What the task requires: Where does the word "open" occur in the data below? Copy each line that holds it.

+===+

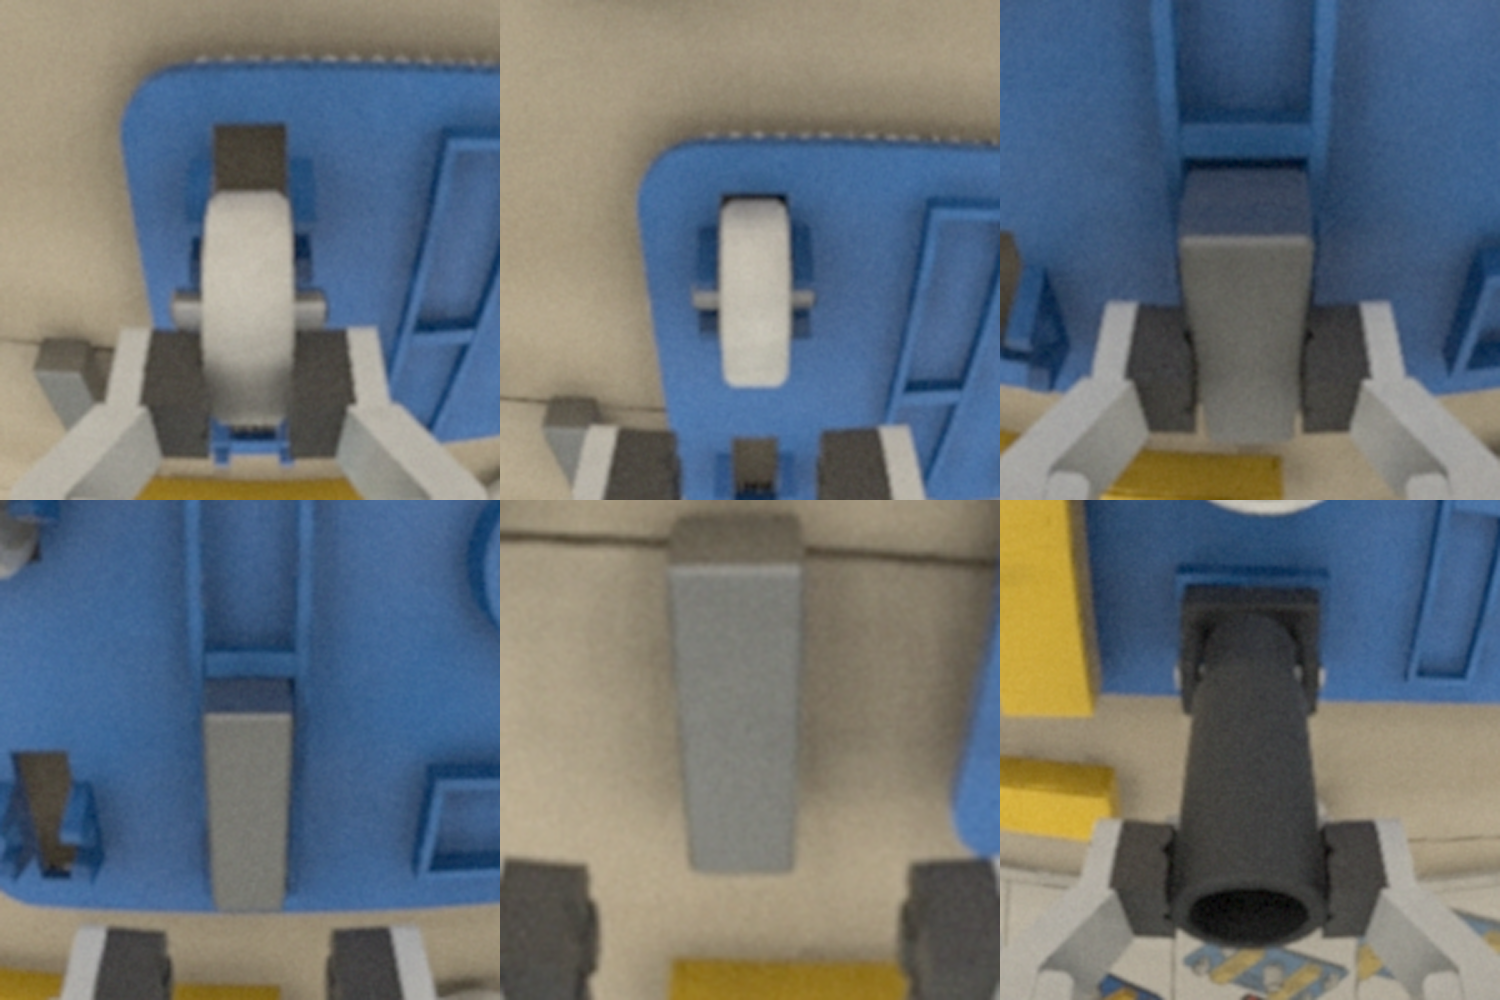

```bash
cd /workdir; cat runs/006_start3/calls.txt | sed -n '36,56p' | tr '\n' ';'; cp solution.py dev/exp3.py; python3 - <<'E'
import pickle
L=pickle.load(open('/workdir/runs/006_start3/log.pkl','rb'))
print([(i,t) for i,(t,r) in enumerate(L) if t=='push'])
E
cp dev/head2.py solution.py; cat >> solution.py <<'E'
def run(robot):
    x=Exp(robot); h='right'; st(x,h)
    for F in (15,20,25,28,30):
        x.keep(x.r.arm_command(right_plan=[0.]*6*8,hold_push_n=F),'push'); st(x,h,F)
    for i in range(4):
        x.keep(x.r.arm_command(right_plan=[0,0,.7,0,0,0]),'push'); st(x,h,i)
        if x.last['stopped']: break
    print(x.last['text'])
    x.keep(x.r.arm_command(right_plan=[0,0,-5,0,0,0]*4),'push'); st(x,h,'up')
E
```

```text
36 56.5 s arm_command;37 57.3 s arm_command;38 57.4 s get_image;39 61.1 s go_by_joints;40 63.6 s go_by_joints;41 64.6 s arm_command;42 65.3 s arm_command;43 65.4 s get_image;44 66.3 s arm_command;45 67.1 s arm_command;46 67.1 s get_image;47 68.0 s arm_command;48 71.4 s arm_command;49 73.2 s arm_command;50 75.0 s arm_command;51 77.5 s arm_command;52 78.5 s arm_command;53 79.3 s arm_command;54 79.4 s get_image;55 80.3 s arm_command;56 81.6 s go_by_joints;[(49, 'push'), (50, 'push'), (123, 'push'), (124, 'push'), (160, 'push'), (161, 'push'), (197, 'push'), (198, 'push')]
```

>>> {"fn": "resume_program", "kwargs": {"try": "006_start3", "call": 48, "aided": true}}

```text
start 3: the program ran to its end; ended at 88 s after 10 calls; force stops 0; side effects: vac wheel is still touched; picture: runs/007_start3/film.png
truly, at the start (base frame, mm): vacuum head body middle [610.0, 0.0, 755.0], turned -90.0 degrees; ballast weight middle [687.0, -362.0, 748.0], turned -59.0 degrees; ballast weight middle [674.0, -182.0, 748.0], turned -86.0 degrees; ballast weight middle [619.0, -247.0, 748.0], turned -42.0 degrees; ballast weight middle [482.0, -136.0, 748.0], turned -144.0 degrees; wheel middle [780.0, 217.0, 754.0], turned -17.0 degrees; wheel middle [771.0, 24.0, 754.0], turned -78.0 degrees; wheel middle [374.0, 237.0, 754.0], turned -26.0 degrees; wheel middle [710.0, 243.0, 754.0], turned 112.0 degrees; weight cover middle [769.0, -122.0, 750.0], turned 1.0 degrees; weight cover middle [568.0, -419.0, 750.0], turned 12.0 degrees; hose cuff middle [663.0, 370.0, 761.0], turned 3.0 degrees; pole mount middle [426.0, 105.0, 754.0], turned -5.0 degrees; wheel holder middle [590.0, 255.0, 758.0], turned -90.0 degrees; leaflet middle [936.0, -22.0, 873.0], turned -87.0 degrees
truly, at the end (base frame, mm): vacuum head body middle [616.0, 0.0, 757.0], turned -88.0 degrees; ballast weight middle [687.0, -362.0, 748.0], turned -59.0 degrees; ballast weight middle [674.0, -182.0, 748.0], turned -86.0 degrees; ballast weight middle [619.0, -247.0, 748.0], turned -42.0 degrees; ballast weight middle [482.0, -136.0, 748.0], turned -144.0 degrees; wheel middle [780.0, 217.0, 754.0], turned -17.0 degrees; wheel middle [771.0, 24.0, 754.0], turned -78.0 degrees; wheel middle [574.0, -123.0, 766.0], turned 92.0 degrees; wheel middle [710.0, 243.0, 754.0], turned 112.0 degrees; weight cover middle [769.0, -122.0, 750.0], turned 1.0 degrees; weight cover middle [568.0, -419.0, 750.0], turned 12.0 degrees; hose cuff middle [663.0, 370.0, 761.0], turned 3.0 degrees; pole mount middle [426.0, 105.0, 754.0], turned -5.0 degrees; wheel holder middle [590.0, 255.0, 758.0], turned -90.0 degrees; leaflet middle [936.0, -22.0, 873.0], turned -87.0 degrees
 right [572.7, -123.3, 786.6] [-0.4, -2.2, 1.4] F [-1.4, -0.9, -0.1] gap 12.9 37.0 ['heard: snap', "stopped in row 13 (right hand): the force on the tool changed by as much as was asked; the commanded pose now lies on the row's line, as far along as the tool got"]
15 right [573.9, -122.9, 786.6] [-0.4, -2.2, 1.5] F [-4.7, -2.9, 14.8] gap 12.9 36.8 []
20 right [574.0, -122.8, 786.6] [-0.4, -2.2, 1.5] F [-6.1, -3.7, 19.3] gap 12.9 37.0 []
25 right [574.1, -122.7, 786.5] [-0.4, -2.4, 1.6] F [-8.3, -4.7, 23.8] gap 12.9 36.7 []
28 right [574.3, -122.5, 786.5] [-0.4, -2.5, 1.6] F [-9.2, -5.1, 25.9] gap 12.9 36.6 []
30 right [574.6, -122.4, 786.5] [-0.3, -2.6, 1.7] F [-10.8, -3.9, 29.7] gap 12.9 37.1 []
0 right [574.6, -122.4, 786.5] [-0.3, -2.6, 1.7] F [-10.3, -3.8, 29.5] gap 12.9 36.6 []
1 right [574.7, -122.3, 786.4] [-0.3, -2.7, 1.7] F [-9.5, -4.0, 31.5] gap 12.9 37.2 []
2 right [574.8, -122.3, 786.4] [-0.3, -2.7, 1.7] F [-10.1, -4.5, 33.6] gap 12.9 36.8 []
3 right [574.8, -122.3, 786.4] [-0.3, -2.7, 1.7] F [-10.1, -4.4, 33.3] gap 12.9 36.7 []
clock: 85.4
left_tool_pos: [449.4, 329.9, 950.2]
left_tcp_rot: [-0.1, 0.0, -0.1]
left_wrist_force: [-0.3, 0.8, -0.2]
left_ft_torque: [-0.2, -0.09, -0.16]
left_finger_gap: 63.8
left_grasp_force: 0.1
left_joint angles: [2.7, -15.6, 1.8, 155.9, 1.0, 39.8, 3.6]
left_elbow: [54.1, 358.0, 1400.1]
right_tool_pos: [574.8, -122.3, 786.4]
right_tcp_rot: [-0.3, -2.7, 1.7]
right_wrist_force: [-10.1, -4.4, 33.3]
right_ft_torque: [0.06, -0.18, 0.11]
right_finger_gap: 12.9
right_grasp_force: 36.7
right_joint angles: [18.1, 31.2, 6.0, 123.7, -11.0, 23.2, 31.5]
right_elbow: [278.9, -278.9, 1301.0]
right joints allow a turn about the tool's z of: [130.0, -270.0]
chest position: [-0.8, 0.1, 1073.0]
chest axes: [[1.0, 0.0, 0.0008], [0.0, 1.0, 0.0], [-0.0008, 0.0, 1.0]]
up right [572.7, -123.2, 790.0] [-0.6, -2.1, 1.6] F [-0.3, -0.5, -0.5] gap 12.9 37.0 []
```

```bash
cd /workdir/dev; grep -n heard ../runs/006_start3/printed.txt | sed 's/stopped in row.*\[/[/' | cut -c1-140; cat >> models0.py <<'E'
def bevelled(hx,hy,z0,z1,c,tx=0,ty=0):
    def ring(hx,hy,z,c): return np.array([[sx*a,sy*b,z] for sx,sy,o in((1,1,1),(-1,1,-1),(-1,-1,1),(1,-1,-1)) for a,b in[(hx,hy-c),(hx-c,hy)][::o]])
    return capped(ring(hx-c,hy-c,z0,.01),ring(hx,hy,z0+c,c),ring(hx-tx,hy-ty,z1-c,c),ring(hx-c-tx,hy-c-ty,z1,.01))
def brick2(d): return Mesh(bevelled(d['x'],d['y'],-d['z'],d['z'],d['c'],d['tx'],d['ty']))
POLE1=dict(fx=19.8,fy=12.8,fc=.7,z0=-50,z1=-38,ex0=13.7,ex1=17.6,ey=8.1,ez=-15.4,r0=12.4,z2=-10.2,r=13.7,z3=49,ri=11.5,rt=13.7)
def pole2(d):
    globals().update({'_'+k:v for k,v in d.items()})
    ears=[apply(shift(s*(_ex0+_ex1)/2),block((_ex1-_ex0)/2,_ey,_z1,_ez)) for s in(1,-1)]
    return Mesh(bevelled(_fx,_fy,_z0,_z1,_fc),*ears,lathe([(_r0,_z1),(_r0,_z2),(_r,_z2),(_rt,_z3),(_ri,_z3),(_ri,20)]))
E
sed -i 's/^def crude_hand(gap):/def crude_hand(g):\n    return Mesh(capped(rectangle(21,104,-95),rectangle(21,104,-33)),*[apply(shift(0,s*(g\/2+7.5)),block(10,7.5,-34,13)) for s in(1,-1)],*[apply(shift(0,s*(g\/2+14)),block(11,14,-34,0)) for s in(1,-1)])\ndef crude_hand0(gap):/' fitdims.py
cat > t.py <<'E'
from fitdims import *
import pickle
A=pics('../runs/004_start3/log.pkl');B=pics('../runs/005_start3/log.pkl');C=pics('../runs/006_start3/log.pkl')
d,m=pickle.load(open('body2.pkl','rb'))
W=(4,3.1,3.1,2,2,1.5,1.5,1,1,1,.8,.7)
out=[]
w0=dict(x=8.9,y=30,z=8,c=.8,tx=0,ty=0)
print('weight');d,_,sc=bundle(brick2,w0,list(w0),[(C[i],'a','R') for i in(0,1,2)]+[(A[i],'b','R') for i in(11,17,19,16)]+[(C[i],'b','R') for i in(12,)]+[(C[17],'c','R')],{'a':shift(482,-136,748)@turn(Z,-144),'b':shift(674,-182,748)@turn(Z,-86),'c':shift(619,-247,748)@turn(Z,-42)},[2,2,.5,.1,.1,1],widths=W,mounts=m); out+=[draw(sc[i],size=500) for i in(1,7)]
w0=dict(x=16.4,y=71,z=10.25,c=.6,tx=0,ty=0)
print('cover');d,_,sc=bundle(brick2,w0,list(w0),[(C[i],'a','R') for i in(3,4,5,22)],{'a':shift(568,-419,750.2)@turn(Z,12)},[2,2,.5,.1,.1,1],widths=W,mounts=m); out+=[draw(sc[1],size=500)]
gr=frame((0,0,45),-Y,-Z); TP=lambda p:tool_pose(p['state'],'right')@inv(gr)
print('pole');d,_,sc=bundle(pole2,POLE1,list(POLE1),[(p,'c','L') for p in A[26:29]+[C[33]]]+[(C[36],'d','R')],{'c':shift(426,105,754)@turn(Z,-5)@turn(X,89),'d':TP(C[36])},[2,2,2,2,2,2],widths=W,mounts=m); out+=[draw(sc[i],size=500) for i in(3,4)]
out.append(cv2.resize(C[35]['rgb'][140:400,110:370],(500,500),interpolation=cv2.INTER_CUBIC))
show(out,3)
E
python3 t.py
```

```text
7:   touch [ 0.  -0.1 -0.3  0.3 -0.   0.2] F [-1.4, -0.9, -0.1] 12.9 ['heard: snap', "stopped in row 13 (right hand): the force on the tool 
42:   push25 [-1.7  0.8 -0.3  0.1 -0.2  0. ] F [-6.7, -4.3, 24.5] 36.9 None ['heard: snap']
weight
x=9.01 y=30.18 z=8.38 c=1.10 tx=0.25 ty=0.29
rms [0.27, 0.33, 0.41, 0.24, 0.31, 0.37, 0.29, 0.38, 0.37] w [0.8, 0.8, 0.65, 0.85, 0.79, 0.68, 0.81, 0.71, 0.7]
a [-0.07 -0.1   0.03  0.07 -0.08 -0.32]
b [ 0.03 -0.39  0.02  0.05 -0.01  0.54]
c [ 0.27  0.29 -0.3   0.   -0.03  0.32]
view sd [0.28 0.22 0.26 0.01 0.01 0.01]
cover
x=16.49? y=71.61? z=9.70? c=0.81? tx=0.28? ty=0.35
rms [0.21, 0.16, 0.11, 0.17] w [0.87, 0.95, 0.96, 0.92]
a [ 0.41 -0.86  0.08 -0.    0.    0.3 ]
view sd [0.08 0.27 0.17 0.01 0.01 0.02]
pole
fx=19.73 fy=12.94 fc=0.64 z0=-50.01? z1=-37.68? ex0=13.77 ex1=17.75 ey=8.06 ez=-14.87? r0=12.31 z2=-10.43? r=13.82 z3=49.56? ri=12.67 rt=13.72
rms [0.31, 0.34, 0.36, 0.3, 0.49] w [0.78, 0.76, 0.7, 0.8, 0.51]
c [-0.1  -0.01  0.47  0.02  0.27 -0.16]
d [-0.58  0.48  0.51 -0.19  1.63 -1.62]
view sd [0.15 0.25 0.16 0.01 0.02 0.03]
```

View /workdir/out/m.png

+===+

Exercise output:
L=pickle.load(open('/workdir/runs/006_start3/log.pkl','rb'))
d,m=pickle.load(open('body2.pkl','rb'))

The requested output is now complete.